In Linux you may inline those as you wish. What they do is similar to
this (for ARM32):

Note the additional branches, no ability to split loads/stores (or combine in AArch64; not as much of an issue in AArch32 because there is no STRDT instruction), no ability to remove redundant stores, and less ability for using the more complex addressing modes.

(...also, that assembly isn't marked as affecting memory, which seems like an issue.)

To be clear, when I'm talking about a lack of ability to inline I'm not so much talking about the "avoiding caller-save registers / stack frame" portion as I am the additional knock-on optimizations that you can generally do via inlining.

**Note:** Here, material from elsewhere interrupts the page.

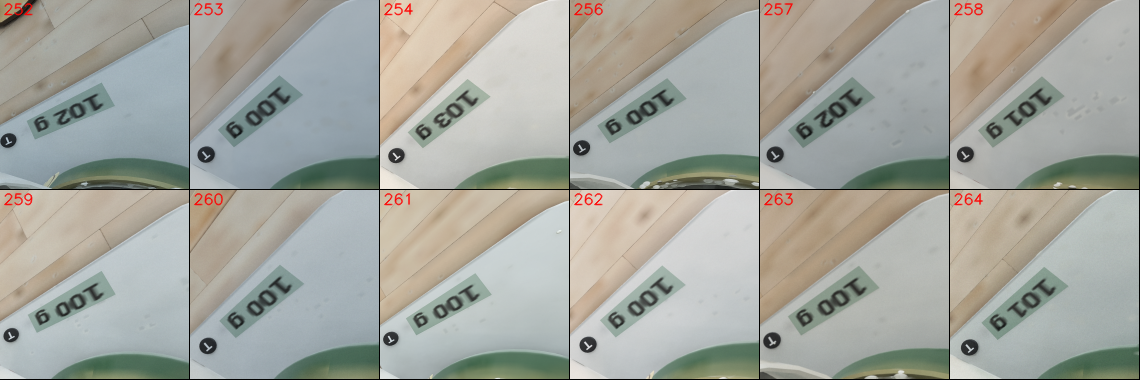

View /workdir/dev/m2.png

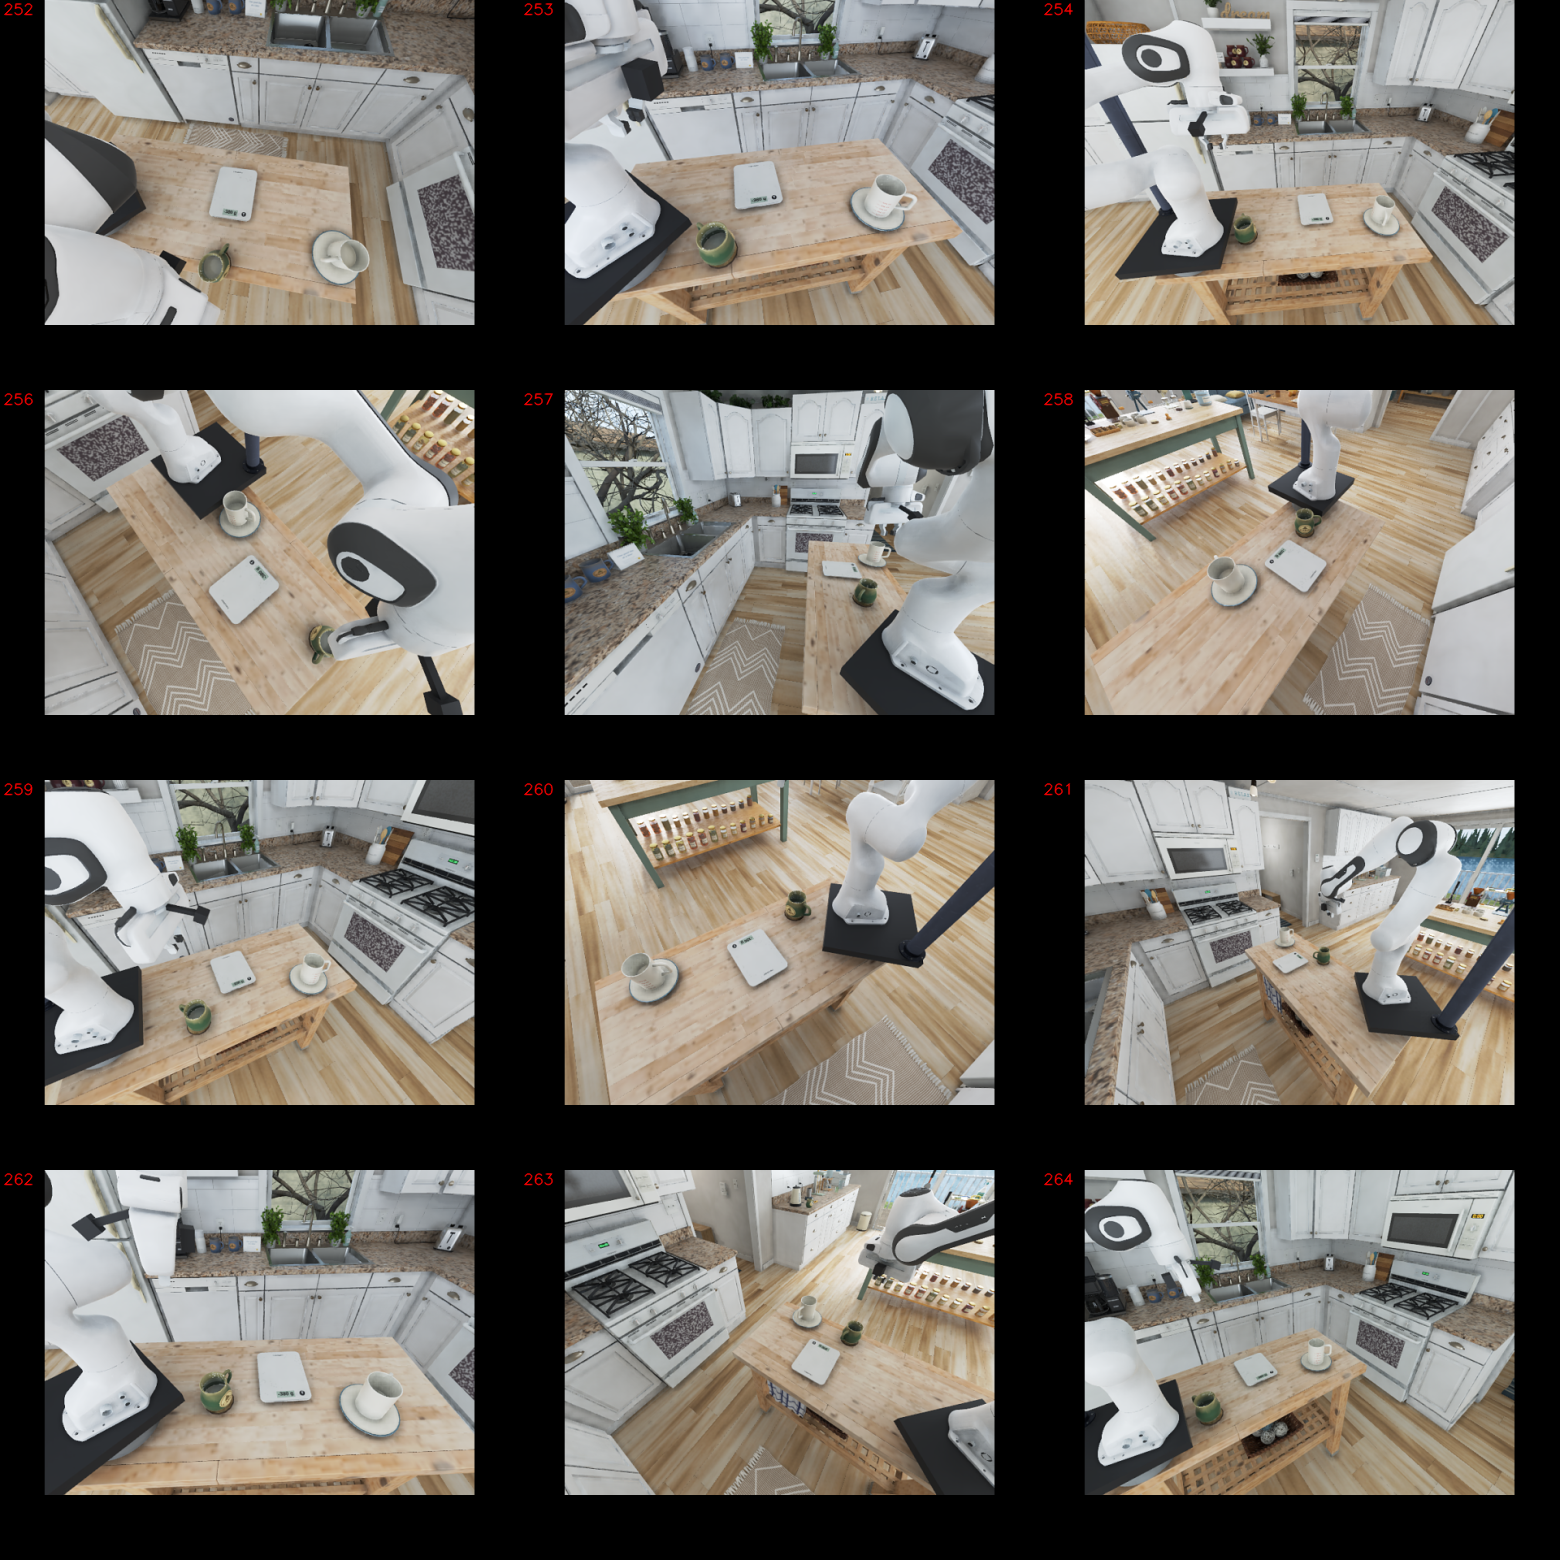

Well, that doesn't work for me. Maybe qemu isn't fully emulating those
instructions, or I don't understand how to use them. In fact I tried
most variations and the test suite always fails (it doesn't fault when
expected).

...Sorry about that. It's the low (IIRC?) bit of PAR_EL1 that indicates a failure, not an actual abort.

And BTW this is broken even without SMP in the picture. The second
thread could be preemptively scheduled, flip the byte and yield. Much
harder to get the timing right but not impossible.

Ah, I wasn't sure about that. I didn't know if this particular case was potentially in preemptable context or not, and mentioned the SMP case because I know it's broken there.

When a validation function tells you that n bytes
from address p are fine, then you must copy n bytes from address p. Not
forget about n along the way! That's a very basic rule.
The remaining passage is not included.